A High credit quality. `A' ratings denote a low expectation of credit
risk. The capacity for timely payment of financial commitments is
considered strong. This capacity may, nevertheless, be more vulnerable
to changes in circumstances or in economic conditions than is the case
for higher ratings.
BBB Good credit quality. `BBB' ratings indicate that there is currently a
low expectation of credit risk. The capacity for timely payment of
financial commitments is considered adequate, but adverse changes in
circumstances and in economic conditions are more likely to impair this
capacity. This is the lowest investment-grade category.
SPECULATIVE GRADE
BB Speculative. `BB' ratings indicate that there is a possibility of
credit risk developing, particularly as the result of adverse economic
change over time; however, business or financial alternatives may be
available to allow financial commitments to be met. Securities rated in
this category are not investment grade.
B Highly speculative. `B' ratings indicate that significant credit risk
is present, but a limited margin of safety remains.

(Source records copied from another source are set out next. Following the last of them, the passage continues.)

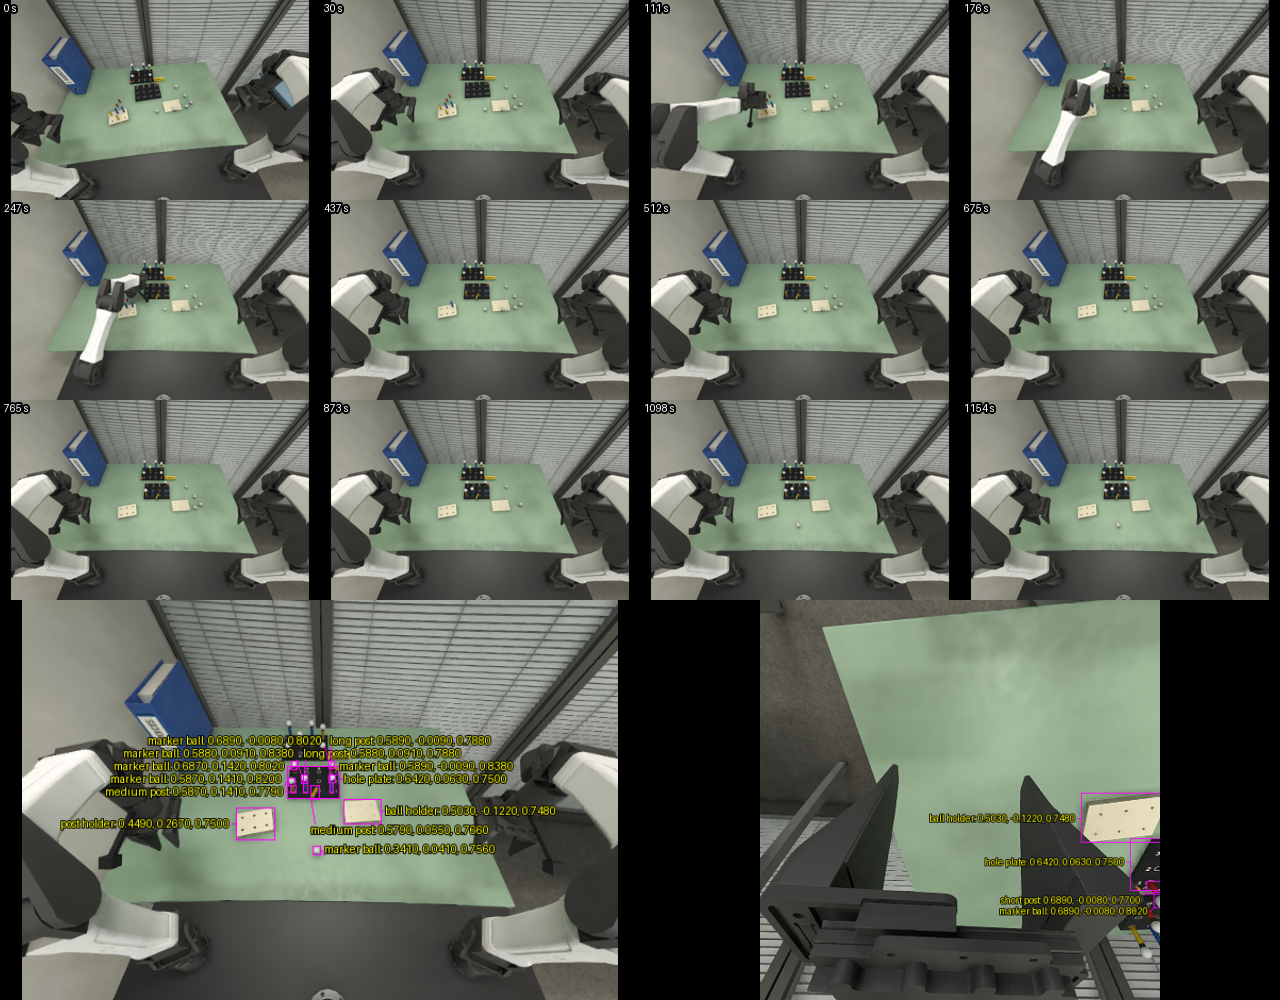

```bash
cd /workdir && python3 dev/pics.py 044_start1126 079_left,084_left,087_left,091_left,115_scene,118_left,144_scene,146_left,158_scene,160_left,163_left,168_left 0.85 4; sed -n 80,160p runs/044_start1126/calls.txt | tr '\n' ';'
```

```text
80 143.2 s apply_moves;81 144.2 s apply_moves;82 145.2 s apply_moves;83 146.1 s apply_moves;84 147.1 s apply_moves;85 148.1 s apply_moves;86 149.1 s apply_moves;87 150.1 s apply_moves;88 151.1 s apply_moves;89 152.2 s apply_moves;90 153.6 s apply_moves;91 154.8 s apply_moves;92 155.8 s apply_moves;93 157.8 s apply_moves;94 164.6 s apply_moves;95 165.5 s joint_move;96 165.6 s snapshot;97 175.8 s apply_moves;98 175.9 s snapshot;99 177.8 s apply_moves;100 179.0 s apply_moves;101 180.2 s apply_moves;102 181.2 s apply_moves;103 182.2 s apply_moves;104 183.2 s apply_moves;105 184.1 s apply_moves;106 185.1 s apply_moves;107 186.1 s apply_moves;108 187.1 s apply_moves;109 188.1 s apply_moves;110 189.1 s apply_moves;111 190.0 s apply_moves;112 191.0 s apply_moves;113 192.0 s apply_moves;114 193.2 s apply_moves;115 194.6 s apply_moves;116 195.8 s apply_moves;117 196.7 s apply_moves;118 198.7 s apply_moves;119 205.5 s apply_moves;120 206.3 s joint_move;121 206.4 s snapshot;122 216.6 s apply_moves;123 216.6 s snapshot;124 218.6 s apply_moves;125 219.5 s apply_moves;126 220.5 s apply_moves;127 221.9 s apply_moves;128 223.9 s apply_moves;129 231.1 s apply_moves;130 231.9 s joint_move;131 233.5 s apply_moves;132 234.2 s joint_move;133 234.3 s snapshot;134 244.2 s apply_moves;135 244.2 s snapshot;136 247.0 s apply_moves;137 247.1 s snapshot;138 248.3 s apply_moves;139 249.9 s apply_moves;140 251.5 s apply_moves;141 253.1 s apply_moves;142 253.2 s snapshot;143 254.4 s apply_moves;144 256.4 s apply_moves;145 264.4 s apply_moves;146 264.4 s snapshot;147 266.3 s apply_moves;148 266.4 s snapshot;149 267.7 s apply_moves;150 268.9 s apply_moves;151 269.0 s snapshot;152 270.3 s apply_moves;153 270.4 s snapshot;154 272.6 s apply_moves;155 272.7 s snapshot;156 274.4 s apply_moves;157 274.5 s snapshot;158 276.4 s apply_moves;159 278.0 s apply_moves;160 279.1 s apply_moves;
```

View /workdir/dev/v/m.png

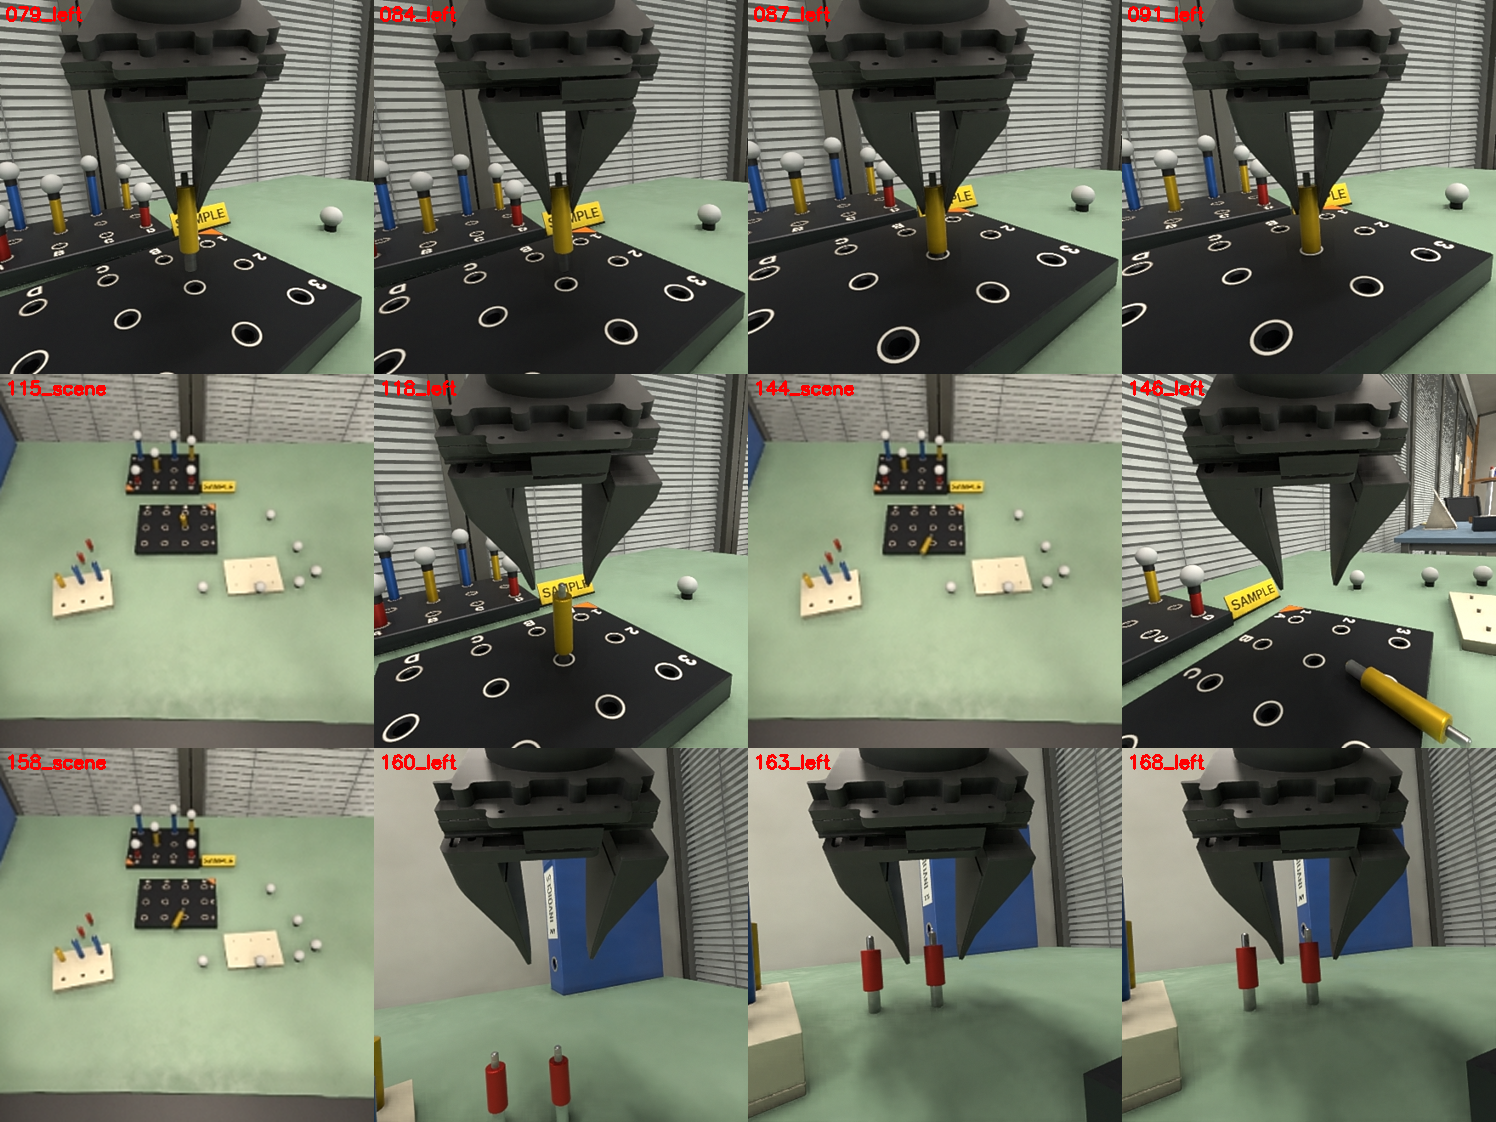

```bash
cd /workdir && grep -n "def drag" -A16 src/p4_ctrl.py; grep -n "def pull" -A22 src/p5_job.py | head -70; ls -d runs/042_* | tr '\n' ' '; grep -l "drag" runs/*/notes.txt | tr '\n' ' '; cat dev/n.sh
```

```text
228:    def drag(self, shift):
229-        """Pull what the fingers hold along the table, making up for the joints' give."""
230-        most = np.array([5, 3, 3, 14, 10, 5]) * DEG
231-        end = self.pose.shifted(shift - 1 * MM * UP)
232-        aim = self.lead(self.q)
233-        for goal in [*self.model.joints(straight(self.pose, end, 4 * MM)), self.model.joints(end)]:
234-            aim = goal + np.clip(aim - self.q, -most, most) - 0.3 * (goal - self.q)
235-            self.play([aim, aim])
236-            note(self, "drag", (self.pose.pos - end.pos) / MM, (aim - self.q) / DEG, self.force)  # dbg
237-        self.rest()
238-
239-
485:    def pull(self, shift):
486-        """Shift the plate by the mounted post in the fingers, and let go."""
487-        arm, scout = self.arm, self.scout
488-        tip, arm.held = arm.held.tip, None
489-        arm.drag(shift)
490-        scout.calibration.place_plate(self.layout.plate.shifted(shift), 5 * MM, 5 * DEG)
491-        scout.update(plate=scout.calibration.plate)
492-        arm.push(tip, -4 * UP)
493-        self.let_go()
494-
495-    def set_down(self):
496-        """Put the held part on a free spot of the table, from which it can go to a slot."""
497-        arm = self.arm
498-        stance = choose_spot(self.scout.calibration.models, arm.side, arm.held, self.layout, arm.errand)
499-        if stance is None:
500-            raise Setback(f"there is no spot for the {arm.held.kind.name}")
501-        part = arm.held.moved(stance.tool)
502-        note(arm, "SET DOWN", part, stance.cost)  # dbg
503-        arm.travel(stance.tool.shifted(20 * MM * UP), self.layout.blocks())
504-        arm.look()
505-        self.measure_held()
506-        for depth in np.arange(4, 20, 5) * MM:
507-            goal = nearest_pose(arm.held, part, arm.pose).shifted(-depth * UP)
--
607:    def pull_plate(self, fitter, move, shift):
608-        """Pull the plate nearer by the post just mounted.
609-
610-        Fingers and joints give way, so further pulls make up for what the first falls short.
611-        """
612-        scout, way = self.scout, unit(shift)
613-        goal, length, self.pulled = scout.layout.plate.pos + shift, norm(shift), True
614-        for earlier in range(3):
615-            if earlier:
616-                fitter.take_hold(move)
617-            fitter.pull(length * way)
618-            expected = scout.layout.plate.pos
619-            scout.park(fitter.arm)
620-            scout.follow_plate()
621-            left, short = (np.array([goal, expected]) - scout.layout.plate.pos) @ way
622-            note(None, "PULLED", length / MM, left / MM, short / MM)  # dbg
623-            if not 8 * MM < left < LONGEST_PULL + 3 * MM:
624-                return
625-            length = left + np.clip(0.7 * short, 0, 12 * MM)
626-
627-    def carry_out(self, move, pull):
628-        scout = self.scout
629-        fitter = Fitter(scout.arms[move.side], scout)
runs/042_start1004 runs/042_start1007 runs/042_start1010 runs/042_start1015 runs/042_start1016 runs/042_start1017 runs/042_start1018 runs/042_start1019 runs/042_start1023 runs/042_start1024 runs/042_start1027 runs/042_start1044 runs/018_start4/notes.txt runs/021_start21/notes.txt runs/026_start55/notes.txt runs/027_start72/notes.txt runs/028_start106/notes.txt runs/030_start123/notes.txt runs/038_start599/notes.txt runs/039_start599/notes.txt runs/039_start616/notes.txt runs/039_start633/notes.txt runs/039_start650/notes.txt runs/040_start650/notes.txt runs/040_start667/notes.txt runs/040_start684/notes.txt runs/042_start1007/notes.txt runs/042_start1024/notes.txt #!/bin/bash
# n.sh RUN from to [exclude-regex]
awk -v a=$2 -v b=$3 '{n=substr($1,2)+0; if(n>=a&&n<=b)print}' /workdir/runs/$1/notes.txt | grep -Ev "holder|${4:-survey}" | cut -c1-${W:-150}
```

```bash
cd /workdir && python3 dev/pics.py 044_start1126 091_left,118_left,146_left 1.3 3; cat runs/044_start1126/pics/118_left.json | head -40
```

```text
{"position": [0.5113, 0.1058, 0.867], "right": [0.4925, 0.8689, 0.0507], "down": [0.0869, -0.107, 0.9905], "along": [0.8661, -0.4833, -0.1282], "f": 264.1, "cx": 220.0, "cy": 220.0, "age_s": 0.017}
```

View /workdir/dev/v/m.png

Financial
commitments are currently being met; however, capacity for continued
payment is contingent upon a sustained, favorable business and economic
environment.
CCC
CC,C High default risk. Default is a real possibility. Capacity for
meeting financial commitments is solely reliant upon sustained,
favorable business or economic developments. A `CC' rating indicates
that default of some kind appears probable. `C' ratings signal imminent
default.
DDD
DD,D Default. Securities are not meeting current obligations and are
extremely speculative. `DDD' designates the highest potential for
recovery of amounts outstanding on any securities involved. For U.S.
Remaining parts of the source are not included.